Minister for Justice and Home Affairs
- In office 13 March 2008 – 30 May 2012
- Prime Minister: Lawrence Gonzi
- Preceded by: Tonio Borg
- Succeeded by: Lawrence Gonzi Chris Said

Parliamentary Secretary for Justice and Home Affairs
- In office 13 April 2003 – 13 March 2008
- Prime Minister: Eddie Fenech Adami Lawrence Gonzi
- Preceded by: Office established
- Succeeded by: Owen Bonnici (March 2013)

Member of Parliament
- Incumbent
- Assumed office 5 September 1998

Personal details
- Born: 17 February 1960 (age 66) Floriana, Malta
- Party: Partit Nazzjonalista
- Spouse(s): Alexandra (née Gatt); three children
- Relations: Lino (Carmel) Gauci Borda (uncle)

= Carmelo Mifsud Bonnici =

Maltese politician

Carmelo "Carm" Mifsud Bonnici (born 17 February 1960) is a Maltese politician who has served in a number of Ministerial posts in the Government of Malta.

==Background, education and family==
Carmelo Mifsud Bonnici, the son of former President Ugo Mifsud Bonnici, was born in Floriana on 17 February 1960. He was educated at St. Aloysius' College, Birkirkara, then at De La Salle College in Cospicua. Bonnici is a distant relative of former Labour Prime Minister Karmenu Mifsud Bonnici.

During his student days, Mifsud Bonnici occupied the post of President of the MKSU as a university student and was active in the Nationalist Party Youth Movement (MŻPN) as from 1982, occupying different posts in the executive of the said movement. He graduated from the University of Malta in 1984 as Doctor of Laws.

When graduating, as a lawyer, he practiced in criminal, civil and commercial fields.

At present, he is a senior lecturer in Roman Law at the University of Malta.

==Family==
He is married to Sandra (née Gatt); the couple has three children.

==Early political career==
Mifsud Bonnici was elected to the House of Representatives in 1998 as a member of the Nationalist Party. He was appointed by parliament as the Chairman of Committees in the same year and was a permanent member of a number of other committees. Between October 2001 and March 2003 he served as a board member of the Malta Environment and Planning Authority, being re-elected to the House of Representatives in 2003.

==Cabinet appointments==
In April 2003, Carm Mifsud Bonnici was appointed Parliamentary Secretary in the Ministry for Justice and Home Affairs. Following the swearing-in of Lawrence Gonzi as Prime Minister and the subsequent Cabinet reshuffle in March 2004, he was re-confirmed as Parliamentary Secretary in the Ministry for Justice and Home Affairs. During this period he drove the implementation of several reforms and introduction of new concepts in the Maltese judicial system.
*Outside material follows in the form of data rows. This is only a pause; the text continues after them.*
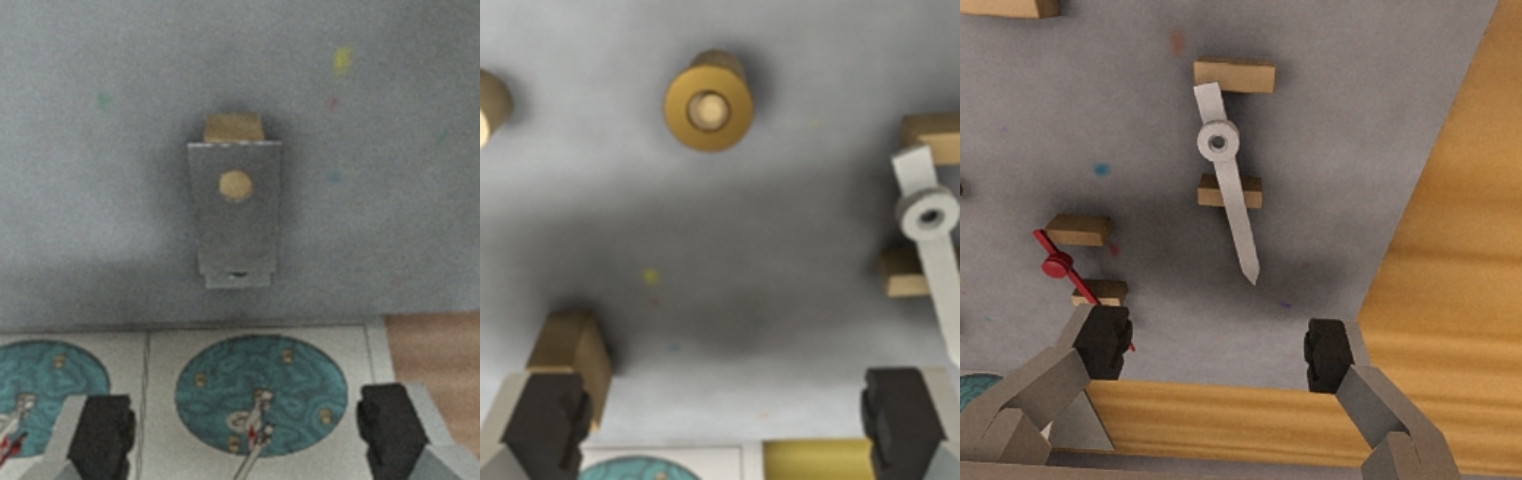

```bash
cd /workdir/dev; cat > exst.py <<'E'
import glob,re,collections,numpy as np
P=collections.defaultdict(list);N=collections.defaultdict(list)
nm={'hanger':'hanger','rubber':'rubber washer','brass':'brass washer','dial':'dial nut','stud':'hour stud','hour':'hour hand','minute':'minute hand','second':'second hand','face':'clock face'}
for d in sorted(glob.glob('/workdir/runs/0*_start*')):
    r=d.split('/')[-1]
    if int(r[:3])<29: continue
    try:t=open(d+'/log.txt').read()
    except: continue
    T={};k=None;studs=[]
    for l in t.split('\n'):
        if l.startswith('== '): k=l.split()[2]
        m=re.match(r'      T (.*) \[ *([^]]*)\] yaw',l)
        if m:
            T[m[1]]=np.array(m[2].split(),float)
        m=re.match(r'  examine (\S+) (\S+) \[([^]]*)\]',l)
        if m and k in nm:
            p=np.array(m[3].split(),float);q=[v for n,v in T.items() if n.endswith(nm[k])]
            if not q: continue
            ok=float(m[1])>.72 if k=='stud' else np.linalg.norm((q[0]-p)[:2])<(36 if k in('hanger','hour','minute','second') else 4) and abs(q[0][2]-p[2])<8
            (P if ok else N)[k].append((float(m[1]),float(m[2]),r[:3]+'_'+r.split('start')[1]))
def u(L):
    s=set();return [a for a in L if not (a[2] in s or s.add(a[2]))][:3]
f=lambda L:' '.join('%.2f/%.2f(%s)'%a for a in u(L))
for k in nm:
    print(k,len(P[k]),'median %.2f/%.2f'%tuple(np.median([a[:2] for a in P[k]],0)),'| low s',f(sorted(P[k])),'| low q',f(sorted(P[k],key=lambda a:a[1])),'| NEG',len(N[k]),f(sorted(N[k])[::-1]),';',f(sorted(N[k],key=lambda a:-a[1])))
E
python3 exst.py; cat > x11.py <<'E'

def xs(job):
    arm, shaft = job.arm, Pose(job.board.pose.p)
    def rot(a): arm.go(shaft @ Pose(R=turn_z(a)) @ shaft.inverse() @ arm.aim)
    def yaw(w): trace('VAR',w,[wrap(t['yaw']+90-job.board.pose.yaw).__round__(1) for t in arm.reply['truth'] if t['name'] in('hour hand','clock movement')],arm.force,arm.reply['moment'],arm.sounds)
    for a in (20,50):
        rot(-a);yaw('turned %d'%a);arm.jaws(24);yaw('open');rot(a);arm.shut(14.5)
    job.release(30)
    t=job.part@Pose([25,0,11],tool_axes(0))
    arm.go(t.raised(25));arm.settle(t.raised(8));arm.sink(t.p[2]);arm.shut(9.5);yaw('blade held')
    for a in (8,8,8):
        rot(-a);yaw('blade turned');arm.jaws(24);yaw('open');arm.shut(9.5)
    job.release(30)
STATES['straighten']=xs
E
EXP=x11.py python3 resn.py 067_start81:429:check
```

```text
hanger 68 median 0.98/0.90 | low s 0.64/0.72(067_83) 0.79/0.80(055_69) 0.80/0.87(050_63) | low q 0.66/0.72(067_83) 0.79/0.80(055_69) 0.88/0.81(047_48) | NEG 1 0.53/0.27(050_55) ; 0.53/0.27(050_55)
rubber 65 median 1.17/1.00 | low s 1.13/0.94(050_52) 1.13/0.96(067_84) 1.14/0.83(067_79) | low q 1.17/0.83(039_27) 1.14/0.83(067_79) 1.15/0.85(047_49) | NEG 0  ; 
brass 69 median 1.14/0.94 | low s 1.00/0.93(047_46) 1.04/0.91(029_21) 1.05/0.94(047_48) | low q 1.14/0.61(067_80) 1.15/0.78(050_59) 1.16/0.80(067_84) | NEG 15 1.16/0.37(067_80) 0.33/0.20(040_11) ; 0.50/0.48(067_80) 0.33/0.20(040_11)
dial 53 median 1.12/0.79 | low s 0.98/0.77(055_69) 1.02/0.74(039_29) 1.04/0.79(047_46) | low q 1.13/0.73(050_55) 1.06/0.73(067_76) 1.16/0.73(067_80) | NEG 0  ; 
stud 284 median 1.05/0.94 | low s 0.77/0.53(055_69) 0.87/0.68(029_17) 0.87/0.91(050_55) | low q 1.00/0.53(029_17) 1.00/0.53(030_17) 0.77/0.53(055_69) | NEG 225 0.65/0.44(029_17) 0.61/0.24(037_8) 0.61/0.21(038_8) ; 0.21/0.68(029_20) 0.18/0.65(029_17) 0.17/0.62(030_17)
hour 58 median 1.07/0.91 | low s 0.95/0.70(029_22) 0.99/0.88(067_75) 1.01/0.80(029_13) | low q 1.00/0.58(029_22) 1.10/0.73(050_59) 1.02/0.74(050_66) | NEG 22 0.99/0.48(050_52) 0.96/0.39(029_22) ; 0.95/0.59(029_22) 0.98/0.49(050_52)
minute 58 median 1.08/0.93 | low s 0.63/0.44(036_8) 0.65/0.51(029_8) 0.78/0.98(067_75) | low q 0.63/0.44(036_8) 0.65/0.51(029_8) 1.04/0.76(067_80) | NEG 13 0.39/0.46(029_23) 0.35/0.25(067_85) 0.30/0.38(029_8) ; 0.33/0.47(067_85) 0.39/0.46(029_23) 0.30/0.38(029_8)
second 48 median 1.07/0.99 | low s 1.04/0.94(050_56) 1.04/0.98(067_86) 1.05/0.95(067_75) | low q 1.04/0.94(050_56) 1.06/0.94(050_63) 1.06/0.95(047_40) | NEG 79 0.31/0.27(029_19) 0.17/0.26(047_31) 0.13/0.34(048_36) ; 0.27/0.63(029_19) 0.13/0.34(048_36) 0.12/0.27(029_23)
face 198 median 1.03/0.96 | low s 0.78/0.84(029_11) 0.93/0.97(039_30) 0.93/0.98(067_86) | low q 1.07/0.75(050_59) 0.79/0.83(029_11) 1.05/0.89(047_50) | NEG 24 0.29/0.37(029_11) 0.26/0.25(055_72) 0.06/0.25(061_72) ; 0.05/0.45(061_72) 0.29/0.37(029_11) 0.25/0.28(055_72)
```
After the March 2008 general election, Mifsud Bonnici was appointed Minister for Justice and Home Affairs. His portfolio includes the responsibility for the Courts of Justice, the Attorney General's Office, the Police Corps, Immigration, Airport Security, Correctional Services, Civil Protection and Data Protection. In February 2009, Mifsud Bonnici unveiled the White Paper on Restorative Justice which is intended to serve as a basis for public discussion for a deep reform in Malta's penal system. It proposes the introduction of a number of new concepts, including parole, which is as yet unavailable in Malta. In January 2012 he was made Minister for Home and Parliamentary Affairs which included the role of Leader of the House of Representatives.

However, he resigned as Minister the following 30 May after an Opposition motion of no confidence in him was carried, which was supported by all Labour-Parliamentarians along with Nationalist Franco Debono.

==Literary works==
Carm Mifsud Bonnici is the author of four publications: Żewg Minuti Flimkien (1998), Il-Prinċipji Hemm Jibqgħu (2003), Sens u Sustanza (2008) and Il-Politika tas-Sewwa (2013). He also writes weekly columns for the Sunday papers Il-Mument and Illum.